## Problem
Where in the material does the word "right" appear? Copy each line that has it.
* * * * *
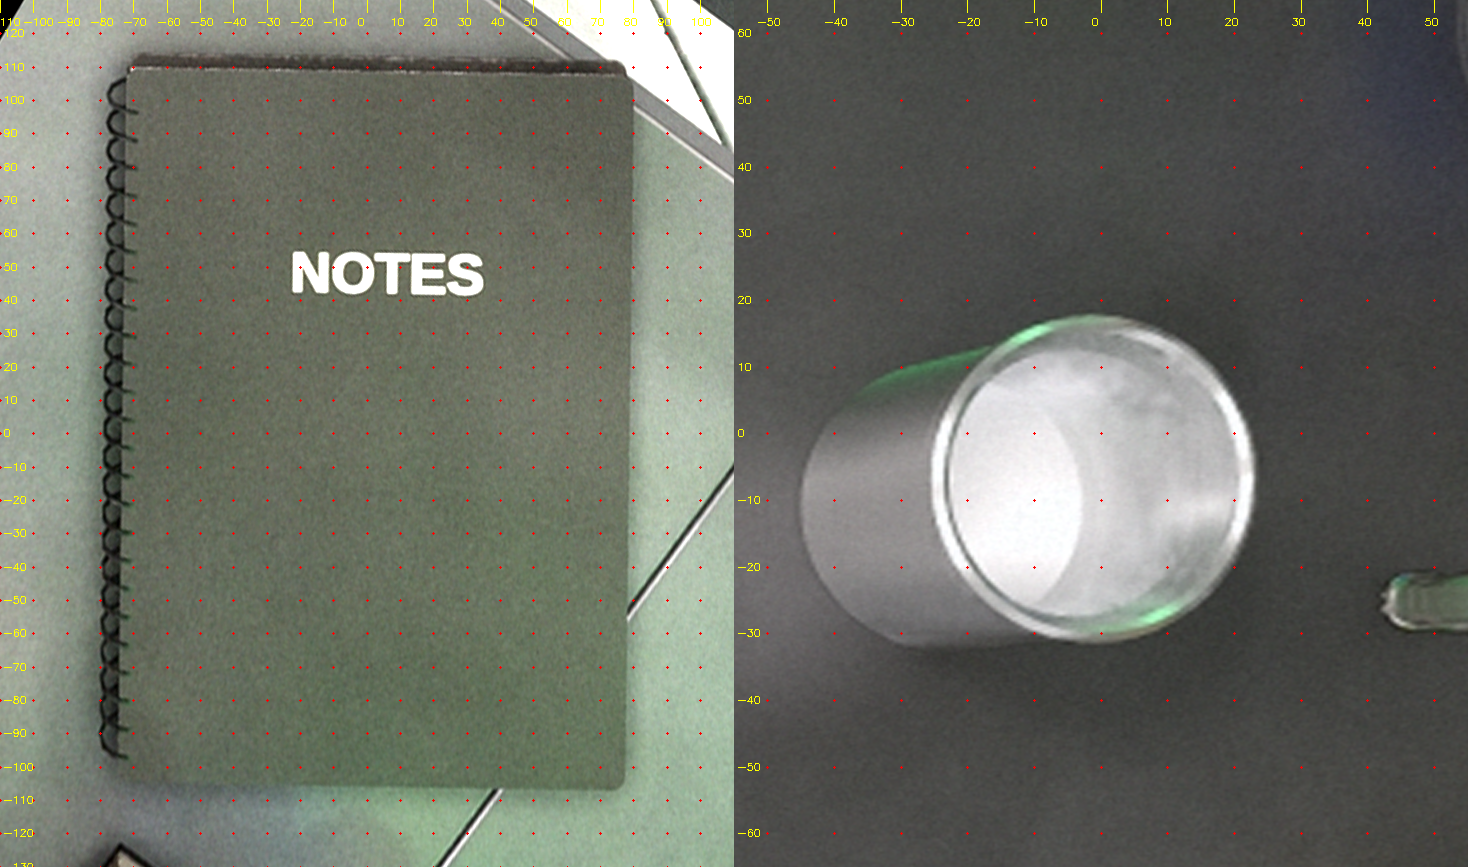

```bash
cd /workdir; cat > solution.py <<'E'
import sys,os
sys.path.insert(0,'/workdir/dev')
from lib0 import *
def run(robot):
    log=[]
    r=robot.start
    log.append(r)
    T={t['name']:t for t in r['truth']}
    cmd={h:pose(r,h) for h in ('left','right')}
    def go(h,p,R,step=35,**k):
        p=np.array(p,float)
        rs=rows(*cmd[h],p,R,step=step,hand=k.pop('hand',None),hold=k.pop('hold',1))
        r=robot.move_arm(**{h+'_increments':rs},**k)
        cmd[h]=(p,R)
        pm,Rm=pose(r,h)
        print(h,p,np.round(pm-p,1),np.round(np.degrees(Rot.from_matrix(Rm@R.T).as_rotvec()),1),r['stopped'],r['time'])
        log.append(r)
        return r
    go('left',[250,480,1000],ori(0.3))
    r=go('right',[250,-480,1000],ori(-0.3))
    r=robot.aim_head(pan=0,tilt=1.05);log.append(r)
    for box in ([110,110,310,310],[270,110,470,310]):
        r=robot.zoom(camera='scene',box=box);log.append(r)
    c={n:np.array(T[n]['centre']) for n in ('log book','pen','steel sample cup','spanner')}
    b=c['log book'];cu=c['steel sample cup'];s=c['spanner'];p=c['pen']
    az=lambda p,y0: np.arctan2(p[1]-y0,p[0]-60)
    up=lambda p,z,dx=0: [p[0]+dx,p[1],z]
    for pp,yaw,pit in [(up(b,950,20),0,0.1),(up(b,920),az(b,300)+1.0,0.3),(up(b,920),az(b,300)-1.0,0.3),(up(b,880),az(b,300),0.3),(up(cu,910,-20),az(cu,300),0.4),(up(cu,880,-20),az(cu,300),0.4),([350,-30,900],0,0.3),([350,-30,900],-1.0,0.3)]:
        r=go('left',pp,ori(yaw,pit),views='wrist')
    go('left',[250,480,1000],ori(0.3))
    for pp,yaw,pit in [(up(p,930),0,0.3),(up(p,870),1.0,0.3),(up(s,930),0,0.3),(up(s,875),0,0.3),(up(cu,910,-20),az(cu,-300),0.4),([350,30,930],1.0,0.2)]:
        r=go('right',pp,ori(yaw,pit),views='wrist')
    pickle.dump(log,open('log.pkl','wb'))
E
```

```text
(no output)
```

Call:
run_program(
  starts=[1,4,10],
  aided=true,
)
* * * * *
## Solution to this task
    cmd={h:pose(r,h) for h in ('left','right')}
    r=go('right',[250,-480,1000],ori(-0.3))
        r=go('right',pp,ori(yaw,pit),views='wrist')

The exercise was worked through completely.